Optionally, the one or more processors may be further configured to determine the delay based on one or more rebuffering events or using time stamps associated with fragments or frames of the content.

[0061] Embodiments disclosed herein may include a computer-implemented method including one or more of acquiring a stream of content for playback, determining that a delay between a live playhead of the content and a client playhead associated with the playback of the content exceeds a first threshold, identifying an expendable portion of the content, and/or skipping playback of the expendable portion of the content.

[0062] Optionally, identifying the expendable portion of the content may include (1) using first content metadata associated with one or more fragments of the content by a content provider of the content, (2) using second content metadata associated with one or more fragments of the content by a human operator after generation of the content, and/or (3) analyzing one or more frames or fragments of the content substantially in real time.

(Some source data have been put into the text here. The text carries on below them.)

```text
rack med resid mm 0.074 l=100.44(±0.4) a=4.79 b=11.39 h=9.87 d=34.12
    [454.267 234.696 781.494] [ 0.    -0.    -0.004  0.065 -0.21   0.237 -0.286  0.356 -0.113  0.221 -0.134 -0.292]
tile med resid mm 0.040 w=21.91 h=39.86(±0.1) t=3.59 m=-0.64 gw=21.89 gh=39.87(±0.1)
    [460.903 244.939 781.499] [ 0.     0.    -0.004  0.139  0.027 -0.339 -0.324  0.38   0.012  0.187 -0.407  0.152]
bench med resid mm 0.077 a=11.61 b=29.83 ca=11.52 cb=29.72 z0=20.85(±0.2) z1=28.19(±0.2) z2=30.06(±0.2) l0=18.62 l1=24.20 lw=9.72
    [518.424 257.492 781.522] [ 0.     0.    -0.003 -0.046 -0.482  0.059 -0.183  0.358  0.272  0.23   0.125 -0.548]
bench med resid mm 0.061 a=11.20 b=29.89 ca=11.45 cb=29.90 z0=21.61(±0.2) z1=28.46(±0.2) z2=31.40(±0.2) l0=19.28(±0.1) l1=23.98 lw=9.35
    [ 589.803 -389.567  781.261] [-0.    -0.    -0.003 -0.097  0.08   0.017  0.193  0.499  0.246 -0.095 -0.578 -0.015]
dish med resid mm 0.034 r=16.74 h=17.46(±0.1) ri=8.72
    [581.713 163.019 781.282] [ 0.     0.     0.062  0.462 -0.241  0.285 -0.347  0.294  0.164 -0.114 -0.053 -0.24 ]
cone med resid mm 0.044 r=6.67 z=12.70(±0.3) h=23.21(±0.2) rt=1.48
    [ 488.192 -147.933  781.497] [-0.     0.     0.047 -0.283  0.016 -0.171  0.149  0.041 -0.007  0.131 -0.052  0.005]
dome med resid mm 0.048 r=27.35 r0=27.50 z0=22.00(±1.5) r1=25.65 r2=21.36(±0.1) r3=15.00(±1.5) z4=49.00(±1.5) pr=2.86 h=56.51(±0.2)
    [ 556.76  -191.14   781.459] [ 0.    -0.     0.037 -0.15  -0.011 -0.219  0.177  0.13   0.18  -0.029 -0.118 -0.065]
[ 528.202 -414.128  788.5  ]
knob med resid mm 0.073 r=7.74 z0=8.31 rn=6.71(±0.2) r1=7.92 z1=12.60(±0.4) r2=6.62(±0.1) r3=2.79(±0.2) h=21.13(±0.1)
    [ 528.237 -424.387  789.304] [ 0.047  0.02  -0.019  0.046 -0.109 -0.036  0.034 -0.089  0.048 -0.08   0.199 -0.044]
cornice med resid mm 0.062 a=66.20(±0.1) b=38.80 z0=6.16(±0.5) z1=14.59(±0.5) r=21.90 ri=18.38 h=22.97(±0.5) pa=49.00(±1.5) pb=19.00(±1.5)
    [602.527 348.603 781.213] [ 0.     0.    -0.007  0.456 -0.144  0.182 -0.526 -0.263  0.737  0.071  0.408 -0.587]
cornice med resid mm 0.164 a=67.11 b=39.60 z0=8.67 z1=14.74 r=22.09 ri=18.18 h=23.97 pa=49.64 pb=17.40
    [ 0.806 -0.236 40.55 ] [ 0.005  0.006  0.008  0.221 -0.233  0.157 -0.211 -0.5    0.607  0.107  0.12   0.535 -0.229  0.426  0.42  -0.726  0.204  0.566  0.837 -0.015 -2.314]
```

Optionally, the expendable portion of the content may include one or more of black frames, slate frames, credits, an opening montage, a closing montage, a commercial break, a break in action, a replay review, a time out, and/or substantially static content. Optionally, the method may further include increasing a playback speed of the content. Optionally, increasing the playback speed of the content may occur in response to the delay exceeding a second threshold, the second threshold being different than the first threshold.

[0063] Optionally, the method may further include one or more of determining that the delay has dropped below a second threshold, the second threshold being lower than the first threshold, and/or terminating skipping of expendable content. Optionally, the method may further include determining the delay based on one or more rebuffering events or using time stamps associated with fragments or frames of the content.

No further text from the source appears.